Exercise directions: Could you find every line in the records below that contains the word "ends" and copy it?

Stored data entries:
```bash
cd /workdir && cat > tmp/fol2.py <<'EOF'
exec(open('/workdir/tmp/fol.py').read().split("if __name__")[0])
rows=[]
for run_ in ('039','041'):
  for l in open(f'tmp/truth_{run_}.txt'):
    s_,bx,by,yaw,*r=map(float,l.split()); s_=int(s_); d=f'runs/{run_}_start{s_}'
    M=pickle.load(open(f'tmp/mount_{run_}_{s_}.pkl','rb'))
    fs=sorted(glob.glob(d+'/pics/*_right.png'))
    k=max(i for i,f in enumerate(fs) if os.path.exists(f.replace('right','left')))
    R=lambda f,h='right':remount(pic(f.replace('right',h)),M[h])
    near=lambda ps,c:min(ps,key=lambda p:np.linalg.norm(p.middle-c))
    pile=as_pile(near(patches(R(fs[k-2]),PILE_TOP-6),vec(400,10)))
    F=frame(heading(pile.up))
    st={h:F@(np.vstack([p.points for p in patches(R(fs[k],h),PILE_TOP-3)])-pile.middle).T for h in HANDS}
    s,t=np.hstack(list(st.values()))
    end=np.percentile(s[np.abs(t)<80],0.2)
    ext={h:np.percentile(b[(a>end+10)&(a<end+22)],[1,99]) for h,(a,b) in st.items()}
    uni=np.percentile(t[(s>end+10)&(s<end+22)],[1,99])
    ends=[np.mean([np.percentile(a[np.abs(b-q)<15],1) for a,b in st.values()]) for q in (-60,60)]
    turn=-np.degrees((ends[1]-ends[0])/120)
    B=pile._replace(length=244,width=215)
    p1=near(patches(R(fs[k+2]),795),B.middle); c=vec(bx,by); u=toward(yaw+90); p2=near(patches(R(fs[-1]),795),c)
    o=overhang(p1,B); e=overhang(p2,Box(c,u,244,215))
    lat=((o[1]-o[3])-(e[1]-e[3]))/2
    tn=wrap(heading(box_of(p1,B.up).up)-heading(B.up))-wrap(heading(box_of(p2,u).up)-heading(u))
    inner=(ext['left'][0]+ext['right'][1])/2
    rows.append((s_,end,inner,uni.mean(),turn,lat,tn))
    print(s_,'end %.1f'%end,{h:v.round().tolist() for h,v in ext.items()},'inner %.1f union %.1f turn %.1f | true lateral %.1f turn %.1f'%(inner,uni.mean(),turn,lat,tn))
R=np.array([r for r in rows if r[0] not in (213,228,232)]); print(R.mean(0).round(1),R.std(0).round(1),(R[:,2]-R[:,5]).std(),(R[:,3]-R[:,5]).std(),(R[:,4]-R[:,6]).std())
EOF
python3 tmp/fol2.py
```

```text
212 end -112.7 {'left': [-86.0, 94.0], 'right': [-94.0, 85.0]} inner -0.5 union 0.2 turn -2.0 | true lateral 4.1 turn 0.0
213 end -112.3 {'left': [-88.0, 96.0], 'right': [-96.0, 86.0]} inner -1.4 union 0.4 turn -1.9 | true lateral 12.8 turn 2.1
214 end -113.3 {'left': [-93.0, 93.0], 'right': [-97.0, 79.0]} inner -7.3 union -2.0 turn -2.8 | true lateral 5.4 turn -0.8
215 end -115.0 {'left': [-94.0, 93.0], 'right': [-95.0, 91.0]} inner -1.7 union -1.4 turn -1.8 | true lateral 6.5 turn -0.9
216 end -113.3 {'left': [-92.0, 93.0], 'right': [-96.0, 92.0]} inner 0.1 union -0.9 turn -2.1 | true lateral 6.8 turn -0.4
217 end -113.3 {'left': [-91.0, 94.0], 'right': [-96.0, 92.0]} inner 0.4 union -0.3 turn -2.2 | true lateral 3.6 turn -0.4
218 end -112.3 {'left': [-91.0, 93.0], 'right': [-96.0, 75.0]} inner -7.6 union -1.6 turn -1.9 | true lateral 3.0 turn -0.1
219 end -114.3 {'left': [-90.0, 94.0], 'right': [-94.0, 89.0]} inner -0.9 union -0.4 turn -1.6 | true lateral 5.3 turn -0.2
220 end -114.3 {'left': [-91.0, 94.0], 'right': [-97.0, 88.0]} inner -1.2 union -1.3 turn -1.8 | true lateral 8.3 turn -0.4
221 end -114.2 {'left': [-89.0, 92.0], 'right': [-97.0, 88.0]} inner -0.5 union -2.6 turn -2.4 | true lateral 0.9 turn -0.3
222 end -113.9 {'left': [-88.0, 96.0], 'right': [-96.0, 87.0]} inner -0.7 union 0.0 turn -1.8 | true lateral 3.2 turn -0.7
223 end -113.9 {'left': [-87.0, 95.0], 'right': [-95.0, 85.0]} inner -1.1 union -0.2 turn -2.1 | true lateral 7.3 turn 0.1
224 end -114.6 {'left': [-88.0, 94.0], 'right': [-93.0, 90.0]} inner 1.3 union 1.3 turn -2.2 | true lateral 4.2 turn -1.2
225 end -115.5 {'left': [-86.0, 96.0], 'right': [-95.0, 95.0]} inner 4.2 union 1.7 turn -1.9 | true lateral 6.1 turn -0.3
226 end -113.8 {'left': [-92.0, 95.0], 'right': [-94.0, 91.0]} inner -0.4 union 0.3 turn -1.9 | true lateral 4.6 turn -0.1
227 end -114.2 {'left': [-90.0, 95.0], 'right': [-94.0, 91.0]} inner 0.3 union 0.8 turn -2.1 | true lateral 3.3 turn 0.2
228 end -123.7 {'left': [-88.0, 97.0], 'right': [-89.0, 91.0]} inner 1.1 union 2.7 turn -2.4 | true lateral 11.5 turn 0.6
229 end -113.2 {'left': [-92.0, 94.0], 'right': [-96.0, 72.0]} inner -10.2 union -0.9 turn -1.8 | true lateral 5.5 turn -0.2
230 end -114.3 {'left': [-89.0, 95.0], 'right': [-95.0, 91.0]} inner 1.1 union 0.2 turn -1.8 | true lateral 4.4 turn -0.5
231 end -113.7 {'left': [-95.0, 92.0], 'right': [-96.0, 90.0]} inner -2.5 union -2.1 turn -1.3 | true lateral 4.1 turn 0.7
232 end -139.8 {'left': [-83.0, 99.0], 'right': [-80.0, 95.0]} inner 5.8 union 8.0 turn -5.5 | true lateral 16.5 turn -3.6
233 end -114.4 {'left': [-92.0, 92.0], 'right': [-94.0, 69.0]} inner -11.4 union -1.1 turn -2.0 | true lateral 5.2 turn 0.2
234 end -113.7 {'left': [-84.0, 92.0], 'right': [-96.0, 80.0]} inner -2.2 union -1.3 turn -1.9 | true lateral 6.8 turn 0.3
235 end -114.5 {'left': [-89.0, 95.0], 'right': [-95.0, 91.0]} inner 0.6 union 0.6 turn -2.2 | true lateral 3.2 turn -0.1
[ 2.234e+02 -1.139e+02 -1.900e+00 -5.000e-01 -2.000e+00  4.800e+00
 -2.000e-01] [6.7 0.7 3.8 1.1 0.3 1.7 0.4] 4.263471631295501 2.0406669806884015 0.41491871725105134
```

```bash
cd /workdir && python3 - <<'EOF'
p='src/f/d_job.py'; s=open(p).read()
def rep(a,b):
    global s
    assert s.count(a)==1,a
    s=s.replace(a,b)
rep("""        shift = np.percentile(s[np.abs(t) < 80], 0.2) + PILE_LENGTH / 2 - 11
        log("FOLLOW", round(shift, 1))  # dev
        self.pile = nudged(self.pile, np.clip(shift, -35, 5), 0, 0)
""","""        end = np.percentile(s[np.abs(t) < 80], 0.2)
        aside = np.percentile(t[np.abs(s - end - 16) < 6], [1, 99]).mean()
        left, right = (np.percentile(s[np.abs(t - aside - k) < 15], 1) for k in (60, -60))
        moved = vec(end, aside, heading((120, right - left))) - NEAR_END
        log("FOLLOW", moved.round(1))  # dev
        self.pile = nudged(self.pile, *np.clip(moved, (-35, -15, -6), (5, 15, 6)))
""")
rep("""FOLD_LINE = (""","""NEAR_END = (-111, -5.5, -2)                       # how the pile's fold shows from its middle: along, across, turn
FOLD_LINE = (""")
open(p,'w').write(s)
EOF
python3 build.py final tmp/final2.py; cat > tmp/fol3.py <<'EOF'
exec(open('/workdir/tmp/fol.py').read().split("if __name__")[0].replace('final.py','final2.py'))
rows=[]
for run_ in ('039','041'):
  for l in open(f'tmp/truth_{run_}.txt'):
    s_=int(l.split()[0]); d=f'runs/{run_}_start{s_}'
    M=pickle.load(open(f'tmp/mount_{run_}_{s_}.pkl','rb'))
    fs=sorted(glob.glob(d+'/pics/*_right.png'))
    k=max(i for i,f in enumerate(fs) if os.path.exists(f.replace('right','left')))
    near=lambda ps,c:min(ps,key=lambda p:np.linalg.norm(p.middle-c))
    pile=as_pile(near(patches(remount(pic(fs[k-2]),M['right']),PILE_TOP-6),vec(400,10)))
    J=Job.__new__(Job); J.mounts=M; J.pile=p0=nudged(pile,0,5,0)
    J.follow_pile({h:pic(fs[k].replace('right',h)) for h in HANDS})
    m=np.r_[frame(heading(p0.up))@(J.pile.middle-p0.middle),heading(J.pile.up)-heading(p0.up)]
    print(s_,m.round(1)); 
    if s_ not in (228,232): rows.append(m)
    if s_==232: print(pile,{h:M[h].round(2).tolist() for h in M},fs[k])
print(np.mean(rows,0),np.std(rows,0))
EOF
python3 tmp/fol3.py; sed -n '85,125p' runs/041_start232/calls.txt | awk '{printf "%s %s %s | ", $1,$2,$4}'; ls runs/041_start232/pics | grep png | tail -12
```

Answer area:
    ends=[np.mean([np.percentile(a[np.abs(b-q)<15],1) for a,b in st.values()]) for q in (-60,60)]
    turn=-np.degrees((ends[1]-ends[0])/120)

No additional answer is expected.